Приземистые хаты стояли без чердачных перекрытий, обычных в Центральной России. Вместо них на плоских крышах высились стога сена: здесь их не так заносило снегом. Хлева помещались рядом с хатами, сообщаясь с ними крытыми сенями. Пусть какой угодно буран беснуется на дворе - хозяйка всегда сможет присмотреть за скотиной, накормить ее, подоить корову.
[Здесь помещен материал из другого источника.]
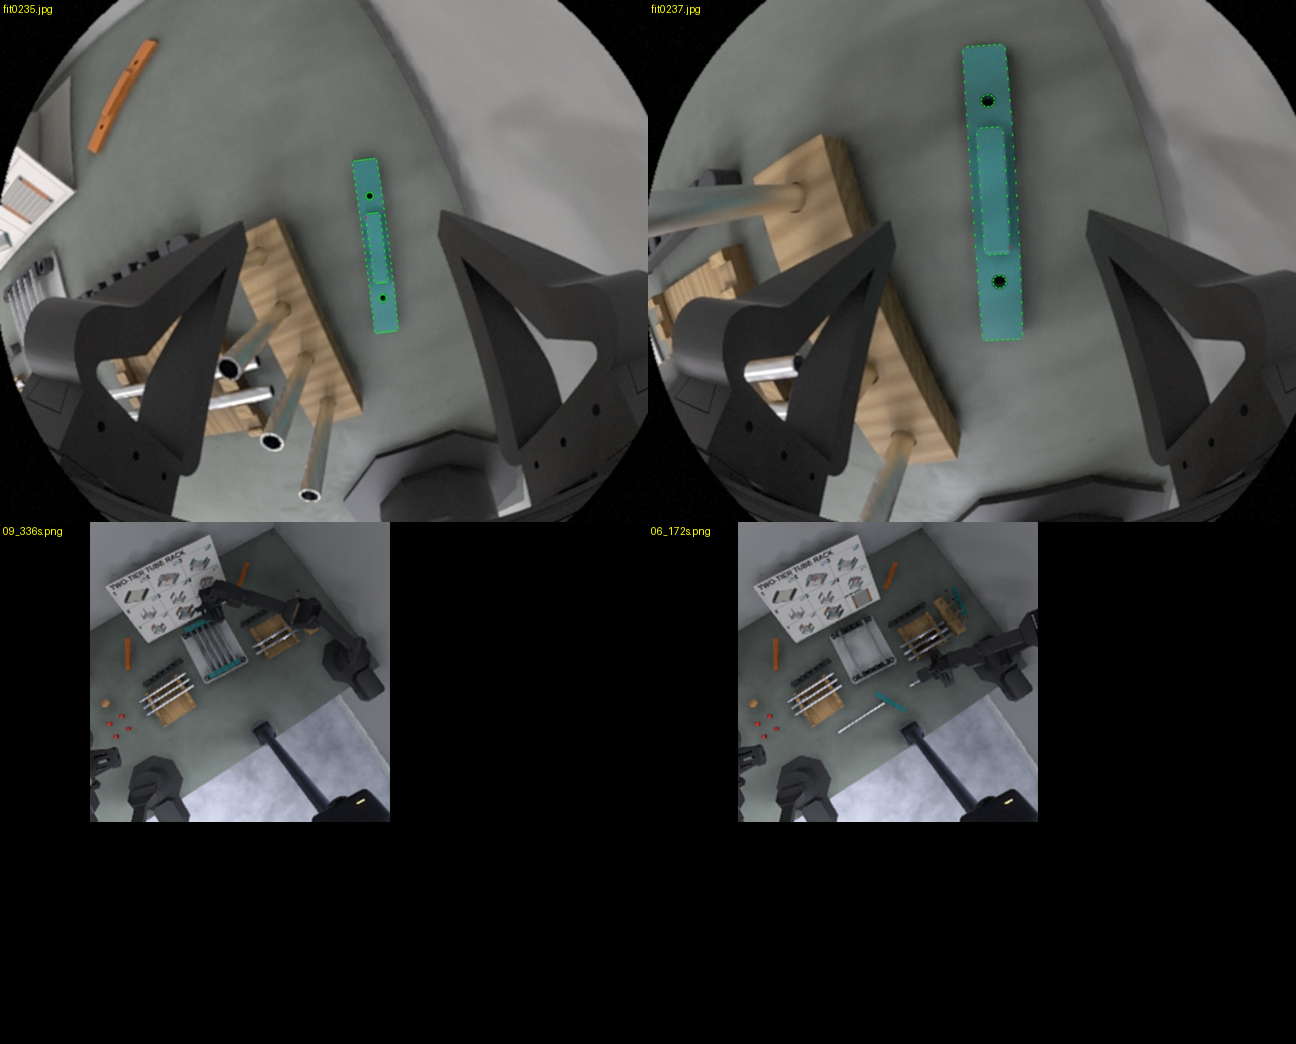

Тихое село, зимой обычно погруженное в дремоту, теперь кипело, словно шумный город. Все хаты были заполнены веселой, горластой молодежью, а школа-семилетка с коридорами, заставленными чемоданами, узлами, ящиками, напоминала вокзал.
Здесь, в Белой Речке, разрабатывались планы строительства совхоза и проведения посевных работ. Здесь работали курсы трактористов, прицепщиков. Здесь бывших токарей, слесарей, десятиклассников, машинисток, железнодорожников знакомили с основами сельского хозяйства.
Леву зачислили на курсы трактористов, в группу, где занятия вел Иван Челмодеев. Поселили обоих ребят вместе, в саманной хате на краю села. Хата снаружи казалась маленькой и тесной. К тому же ее так занесло снегом, что в сумерках можно было пройти мимо, не заметив. Но внутри хата была неожиданно просторной, с высоким потолком. В углу комнаты стояла большая русская печь. Хозяйка дома, Матрена Никифоровна Огнева, высокая, угрюмая старуха с тонкими губами и пронзительным взглядом, жила одна. Ее мужа, первого председателя местного колхоза, убили кулаки, а единственный сын служил в армии где-то на востоке.
Матрена Никифоровна приняла квартирантов неохотно. Долго ей доказывали в сельсовете, что больше их селить некуда, что все дома переполнены.
Она окинула приезжих холодным взглядом, еще больше поджала губы и проронила наконец:
- Ладно уж…
Ребята побаивались грозной старухи. Утром, стараясь не шуметь, они бежали к колодцу за водой. Умывались в сенях и тщательно подтирали потом тряпкой пол. Свободное время коротали у других. Домой являлись лишь вечером, тихонько раздевались и укладывались спать.
Особенно боялся Матрены Никифоровны Лева. Как-то он задержался в столовой и вернулся домой позднее обычного. Тихонько постучал в окно, рядом с которым стояла койка Ивана. Тот или крепко спал, или не успел подняться, и дверь Леве открыла хозяйка. Она пропустила его, не сказав ни слова, и с такой силой захлопнула дверь, что парень оробел не на шутку.
Как-то в выходной день Лева решил постирать себе рубашки. Ему повезло: старуха куда-то ушла. Он согрел в чугунке воду, выпросил у соседей корыто - у Матрены Никифоровны тоже было, корыто, но он ни за что не решился бы его взять, - сбегал в сельпо за мылом и принялся за стирку. Мочил рубахи в воде, мылил, неумело тер кулаками.